They accordingly retraced their steps, and the
guard returned with them to the corridor, where,
suspecting something wrong, he drew his sword
to arrest them. The two men then fell upon
him, broke his sword, and wounded him with
the couteau de chasse, leaving him in that state,
and then making their escape,"

This lame story occasioned a good deal of
discussion in Paris for a day or two, but "on
Saturday, the 9th," says Barbier, "it all fell
to the ground, for then the report came from
Versailles that the guard was a scamp, a fellow
who had formerly been a Protestant, but, by
abjuring his religion, had obtained the protection
of Madame Adélaïde" (one of the king's
daughters), " that he was a man given to inventions,
that he had perhaps been engaged in some
private pursuit, or that, even without a quarrel,
he had got up this story in order to show his zeal
and earn some reward, that he had no serious
wound, and that his coat was only cut on the
arm and one or two other places, which he might
have done himself; no abbé or any man in green
had been found, but it was added, as a certain
fact, that the guard himself was arrested and
sent to the Bastille." These rumours proved
correct, but from the great political prison, La
Chaux was transferred to the Grand Châtelet,
and thence brought to trial.
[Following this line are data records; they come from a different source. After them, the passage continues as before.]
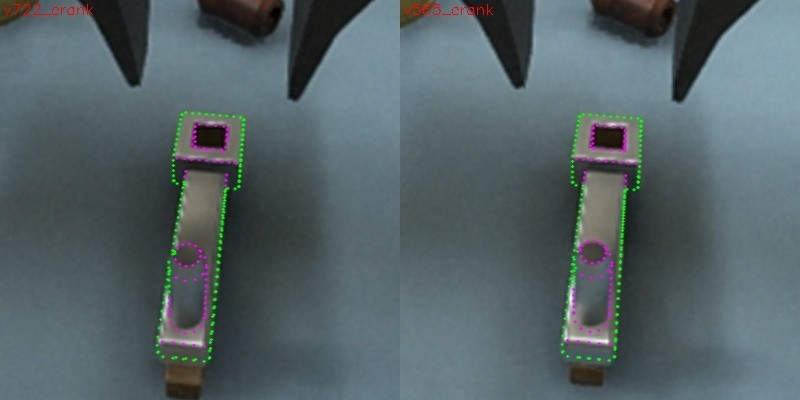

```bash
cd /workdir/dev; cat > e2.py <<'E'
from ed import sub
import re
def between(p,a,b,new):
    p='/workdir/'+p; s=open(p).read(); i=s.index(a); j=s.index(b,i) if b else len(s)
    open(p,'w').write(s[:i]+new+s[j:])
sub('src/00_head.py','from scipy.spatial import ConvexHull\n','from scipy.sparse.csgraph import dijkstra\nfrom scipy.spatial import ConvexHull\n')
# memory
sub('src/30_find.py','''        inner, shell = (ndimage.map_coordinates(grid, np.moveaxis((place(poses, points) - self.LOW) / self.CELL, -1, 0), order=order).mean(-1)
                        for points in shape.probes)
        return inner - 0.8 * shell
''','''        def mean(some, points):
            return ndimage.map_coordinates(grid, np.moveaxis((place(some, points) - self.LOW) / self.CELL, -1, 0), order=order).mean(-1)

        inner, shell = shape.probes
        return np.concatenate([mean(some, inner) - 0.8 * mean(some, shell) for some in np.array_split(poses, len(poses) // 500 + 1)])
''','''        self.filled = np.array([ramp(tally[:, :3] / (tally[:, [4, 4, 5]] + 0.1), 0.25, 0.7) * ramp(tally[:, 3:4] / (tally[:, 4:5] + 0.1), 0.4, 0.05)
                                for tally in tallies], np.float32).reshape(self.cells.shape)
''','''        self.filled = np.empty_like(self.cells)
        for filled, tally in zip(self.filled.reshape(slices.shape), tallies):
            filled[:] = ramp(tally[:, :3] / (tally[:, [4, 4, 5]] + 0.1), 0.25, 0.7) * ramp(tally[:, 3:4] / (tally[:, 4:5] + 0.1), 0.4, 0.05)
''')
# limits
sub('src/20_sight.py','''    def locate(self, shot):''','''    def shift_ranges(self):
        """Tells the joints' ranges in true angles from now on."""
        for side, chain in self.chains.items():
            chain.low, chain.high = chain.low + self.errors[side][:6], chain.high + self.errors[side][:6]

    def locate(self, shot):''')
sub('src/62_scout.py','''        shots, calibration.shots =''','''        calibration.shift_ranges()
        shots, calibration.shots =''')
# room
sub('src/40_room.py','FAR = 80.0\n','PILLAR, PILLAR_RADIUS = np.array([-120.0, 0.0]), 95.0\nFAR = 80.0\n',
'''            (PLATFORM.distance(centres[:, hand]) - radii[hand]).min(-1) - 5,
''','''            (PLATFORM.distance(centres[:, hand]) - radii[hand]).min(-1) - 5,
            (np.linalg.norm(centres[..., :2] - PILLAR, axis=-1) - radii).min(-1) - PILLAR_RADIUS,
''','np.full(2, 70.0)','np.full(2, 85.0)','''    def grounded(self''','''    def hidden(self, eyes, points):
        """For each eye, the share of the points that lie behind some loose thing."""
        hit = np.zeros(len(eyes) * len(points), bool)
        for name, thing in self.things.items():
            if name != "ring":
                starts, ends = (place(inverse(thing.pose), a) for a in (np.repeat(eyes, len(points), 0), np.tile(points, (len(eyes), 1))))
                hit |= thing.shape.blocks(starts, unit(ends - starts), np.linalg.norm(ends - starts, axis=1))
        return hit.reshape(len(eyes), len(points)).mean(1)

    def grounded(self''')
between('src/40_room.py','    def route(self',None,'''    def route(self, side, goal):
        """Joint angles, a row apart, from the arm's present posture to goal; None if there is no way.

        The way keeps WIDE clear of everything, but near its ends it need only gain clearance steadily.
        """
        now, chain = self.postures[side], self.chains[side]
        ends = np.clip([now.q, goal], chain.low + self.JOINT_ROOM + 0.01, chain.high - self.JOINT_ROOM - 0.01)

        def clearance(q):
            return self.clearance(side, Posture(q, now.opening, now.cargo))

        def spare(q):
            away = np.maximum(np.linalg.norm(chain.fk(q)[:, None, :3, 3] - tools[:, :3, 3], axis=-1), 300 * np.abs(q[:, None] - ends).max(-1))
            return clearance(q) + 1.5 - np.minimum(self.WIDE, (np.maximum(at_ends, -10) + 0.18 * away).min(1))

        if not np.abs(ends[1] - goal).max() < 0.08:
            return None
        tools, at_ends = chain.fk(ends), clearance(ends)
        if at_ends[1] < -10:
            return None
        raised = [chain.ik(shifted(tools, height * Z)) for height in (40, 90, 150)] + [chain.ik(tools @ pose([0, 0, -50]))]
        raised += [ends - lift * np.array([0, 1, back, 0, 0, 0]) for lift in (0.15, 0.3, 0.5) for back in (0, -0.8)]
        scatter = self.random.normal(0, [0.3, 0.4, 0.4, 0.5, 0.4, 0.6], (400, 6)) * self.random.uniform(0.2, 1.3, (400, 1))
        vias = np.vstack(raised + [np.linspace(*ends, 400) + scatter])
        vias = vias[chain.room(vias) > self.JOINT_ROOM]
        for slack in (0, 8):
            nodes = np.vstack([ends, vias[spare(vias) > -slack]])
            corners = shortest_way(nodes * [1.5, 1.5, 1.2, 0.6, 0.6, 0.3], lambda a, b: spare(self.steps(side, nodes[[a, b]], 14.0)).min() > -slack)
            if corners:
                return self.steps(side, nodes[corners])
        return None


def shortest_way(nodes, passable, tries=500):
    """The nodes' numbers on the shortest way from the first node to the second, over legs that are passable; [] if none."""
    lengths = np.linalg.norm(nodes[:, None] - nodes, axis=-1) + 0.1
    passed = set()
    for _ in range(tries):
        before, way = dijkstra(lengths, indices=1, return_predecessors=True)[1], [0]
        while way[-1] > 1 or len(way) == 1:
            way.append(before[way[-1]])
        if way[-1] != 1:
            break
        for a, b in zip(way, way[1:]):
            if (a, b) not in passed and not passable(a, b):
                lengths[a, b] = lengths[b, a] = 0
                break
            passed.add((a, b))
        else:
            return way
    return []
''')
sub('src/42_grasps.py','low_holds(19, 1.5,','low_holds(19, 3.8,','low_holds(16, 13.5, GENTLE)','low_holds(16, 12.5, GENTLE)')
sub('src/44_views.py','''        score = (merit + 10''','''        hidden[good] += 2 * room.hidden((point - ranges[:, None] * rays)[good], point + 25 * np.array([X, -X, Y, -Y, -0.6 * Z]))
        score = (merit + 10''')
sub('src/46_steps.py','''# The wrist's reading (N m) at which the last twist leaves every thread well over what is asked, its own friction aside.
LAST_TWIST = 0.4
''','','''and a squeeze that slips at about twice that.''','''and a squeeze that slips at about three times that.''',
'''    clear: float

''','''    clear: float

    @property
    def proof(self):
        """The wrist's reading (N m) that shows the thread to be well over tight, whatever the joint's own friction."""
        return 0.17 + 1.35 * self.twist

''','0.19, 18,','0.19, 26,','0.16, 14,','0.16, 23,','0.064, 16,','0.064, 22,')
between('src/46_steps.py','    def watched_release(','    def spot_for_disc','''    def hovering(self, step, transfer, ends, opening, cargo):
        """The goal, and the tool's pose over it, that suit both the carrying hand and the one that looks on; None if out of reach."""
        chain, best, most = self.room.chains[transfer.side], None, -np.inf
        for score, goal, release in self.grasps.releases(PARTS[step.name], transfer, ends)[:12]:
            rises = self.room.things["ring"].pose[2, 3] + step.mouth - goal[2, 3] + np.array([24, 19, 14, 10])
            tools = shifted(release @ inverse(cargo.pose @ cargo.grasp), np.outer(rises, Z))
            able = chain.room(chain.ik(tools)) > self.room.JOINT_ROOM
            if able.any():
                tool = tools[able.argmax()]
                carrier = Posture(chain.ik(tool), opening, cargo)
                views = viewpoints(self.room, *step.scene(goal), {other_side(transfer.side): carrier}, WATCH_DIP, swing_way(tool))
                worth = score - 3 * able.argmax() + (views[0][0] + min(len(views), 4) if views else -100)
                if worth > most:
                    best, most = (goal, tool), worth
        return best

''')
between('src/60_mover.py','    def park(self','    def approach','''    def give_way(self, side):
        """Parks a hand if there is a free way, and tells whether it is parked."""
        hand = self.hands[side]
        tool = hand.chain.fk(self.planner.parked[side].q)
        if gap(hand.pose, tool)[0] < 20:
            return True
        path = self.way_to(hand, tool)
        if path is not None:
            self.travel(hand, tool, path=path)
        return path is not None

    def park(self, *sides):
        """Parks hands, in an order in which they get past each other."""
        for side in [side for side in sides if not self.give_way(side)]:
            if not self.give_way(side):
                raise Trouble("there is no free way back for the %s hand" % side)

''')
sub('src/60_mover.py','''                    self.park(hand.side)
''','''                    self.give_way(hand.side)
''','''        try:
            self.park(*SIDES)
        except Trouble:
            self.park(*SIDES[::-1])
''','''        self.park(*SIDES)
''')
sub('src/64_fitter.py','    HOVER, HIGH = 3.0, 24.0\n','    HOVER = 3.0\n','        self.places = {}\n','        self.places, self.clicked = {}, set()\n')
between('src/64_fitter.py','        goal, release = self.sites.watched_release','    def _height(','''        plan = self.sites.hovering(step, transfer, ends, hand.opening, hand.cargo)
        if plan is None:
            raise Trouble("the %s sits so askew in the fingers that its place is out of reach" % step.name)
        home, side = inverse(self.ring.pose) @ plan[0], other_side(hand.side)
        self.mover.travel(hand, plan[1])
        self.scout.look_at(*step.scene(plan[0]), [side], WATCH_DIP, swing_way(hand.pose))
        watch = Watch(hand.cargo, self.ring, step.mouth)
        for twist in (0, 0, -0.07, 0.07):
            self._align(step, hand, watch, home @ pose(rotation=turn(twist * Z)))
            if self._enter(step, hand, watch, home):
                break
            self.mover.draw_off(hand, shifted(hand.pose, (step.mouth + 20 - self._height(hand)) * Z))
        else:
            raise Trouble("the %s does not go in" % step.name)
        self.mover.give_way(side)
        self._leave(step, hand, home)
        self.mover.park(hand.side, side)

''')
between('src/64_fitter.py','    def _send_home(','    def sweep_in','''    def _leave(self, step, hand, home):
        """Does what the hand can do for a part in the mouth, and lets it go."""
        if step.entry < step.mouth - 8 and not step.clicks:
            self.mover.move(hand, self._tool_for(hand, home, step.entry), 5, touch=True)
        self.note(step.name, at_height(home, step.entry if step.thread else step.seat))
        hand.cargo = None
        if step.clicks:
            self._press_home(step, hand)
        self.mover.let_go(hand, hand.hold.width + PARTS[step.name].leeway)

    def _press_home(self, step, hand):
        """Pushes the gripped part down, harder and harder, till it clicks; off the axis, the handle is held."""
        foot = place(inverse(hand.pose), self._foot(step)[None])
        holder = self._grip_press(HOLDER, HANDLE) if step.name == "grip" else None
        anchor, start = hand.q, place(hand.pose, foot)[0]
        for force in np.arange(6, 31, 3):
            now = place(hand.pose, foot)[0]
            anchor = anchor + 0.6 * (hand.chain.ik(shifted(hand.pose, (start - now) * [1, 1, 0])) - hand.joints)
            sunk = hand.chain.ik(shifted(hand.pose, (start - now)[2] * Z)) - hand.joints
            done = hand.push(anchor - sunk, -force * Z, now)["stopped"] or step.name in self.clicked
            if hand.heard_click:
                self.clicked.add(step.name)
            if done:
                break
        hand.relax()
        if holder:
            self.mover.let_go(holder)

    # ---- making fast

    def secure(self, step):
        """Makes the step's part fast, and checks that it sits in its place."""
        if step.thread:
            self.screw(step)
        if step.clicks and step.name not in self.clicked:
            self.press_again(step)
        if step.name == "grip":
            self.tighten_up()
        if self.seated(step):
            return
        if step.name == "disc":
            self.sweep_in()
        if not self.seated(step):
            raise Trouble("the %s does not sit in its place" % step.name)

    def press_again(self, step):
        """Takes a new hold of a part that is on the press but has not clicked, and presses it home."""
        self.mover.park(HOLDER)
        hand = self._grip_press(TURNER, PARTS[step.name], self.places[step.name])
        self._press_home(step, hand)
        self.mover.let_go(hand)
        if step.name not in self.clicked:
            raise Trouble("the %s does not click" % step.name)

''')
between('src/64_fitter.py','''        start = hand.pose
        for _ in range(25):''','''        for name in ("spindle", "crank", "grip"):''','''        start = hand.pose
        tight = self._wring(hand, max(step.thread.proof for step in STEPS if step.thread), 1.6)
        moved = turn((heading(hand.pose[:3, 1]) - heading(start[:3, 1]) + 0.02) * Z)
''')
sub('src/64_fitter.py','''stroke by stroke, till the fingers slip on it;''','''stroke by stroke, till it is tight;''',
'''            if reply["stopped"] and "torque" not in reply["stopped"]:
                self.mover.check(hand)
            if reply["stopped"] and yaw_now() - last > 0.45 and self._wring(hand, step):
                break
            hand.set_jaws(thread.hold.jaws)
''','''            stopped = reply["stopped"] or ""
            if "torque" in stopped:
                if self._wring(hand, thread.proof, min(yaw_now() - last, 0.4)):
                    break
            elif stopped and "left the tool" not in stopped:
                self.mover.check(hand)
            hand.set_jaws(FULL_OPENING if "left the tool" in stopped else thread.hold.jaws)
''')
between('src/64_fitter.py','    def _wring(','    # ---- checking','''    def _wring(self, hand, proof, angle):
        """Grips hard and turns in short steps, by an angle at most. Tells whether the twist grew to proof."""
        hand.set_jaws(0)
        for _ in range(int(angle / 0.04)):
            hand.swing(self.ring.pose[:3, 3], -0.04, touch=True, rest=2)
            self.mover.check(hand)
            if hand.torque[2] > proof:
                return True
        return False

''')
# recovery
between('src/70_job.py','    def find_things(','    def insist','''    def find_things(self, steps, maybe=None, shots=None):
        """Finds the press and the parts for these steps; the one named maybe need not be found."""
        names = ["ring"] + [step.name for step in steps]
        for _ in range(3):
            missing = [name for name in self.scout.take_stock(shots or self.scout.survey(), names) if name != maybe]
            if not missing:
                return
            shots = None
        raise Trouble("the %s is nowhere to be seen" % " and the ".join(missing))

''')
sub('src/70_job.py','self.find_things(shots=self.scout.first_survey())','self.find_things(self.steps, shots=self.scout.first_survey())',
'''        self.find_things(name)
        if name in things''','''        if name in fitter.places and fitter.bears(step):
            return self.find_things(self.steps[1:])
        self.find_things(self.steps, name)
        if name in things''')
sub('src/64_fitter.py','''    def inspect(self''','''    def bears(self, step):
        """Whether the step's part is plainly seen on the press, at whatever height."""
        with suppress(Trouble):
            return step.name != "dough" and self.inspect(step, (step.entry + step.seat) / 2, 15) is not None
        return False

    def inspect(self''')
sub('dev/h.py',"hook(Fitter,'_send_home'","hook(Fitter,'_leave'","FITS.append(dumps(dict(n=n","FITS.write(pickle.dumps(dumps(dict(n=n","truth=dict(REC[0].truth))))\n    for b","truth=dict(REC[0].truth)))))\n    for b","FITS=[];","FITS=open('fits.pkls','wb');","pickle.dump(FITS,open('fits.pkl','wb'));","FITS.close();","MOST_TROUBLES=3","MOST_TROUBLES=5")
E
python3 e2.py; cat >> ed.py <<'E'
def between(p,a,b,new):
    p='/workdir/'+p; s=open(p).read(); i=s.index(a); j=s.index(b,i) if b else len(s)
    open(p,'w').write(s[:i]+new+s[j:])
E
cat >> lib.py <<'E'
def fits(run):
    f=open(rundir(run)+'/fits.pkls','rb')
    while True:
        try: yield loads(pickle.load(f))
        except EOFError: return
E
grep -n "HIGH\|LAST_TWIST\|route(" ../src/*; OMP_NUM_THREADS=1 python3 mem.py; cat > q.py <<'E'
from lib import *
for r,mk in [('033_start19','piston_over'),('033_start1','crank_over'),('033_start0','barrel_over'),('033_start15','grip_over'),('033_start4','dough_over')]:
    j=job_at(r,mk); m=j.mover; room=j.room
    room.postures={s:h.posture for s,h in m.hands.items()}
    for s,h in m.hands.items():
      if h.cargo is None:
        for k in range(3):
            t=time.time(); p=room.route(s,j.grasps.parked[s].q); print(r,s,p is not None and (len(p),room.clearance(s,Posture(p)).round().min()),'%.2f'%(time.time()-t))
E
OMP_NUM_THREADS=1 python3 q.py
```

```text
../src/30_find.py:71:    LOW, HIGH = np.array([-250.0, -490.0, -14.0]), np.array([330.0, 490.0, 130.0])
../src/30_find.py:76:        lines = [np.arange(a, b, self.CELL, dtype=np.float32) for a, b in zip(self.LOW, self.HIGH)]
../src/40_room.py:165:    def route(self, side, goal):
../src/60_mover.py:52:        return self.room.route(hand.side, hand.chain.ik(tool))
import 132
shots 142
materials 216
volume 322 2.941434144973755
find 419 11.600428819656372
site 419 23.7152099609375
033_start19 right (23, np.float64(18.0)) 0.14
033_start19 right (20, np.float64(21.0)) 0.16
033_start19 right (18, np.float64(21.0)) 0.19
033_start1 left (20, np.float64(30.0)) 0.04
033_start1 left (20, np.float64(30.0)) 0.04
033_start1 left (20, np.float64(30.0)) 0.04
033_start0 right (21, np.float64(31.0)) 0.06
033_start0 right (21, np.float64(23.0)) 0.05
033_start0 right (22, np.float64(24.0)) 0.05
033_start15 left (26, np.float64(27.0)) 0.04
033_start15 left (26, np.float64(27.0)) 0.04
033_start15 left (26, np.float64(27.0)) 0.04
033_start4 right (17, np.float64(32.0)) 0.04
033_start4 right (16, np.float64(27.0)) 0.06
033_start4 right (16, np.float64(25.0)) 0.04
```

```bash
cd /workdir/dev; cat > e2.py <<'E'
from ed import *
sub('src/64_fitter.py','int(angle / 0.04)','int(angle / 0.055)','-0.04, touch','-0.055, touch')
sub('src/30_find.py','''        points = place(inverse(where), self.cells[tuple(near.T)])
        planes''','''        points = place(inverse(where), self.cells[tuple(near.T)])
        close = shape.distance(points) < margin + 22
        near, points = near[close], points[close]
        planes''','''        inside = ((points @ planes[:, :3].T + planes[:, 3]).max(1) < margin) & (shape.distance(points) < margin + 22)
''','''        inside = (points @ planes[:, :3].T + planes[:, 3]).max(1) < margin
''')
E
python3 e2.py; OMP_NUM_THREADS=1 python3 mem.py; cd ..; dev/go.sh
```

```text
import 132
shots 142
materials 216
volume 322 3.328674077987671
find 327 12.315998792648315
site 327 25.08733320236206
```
There were no
witnesses against him, but a knife was found on
his person, the discovery of which led him to
acknowledge that the whole story was a
fabrication, and that he had invented it for the sole
purpose of getting a pension. The poor wretch, in
making this confession, wept bitterly, as well he
might, for the sentence passed on him was to
be broken alive on the wheel, having first made
the amende honorable before the Cathedral of
Notre-Dame, at the Louvre, opposite the gate
of the Tuileries, and at the Grève, in front of the
Hôtel de Ville, prior to the application of "the
question, ordinary and extraordinary," for the
crime of lèse-majesté in the second degree.
There were precedents for this cruel sentence,
two similar cases having occurred, one of them
in 1629, in the reign of Louis the Thirteenth,
in the Château of Fontainebleau, the culprit
being the Chevalier Georgian, who underwent
his punishment; the other case happened in
Henry the Third's reign, when the offender was
beheaded. La Chaux was then taken to the
Conciergerie, where he made an appeal,
demanding the assembly of the Chambers, Tournelle
and Grand' Chambre, " parce qu'il était bon
gentilhomme," and it was thought his punishment
would have been commuted to imprisonment
for life in one of the royal castles. He
did not, however, avail himself of his letters of
nobility, and no assembly of the Chambers took
place, but he was tried again at the Tournelle,
on the 11th of February, and instead of being
broken alive on the wheel, his sentence was to
be merely hung (" la Cour le condamne seulement
à être pendu)." On Thursday, the 14th
of February, the unhappy victim of a barbarous
law was brought out in the tombereau; " he
made his amende, and was then taken to the
Grève, where he was hung at half-past four
o'clock in the afternoon, in the presence of a
great number of people, and died with great
resignation." Labels were affixed to his back
and front, bearing these words: " Fabricateur
d'impostures contre la sûreté du roi et la
fidélité de la nation."

The "peine forte et dure" might with greater
justice have been applied in such a case as this:
"Feb. 26.—They write from Paris, that as
a wealthy citizen was lately walking in the
Thuilleries, a person came up to him and bid
him be on his guard, for that night he would be
murdered. The citizen retired after supper, as
usual, to his bedchamber, having furnished
himself with fire-arms. At midnight three men
actually entered the room. One of them he shot dead,
and with a second shot broke the arm of another.
The third ran away. The person killed proved to
be his own son, and the wounded person his
nephew, who is now in prison along with the
third assassin. This, says the writer, is the
second instance of the kind that has happened at
Paris within the last three months: to such a
height is licentiousness risen in that capital."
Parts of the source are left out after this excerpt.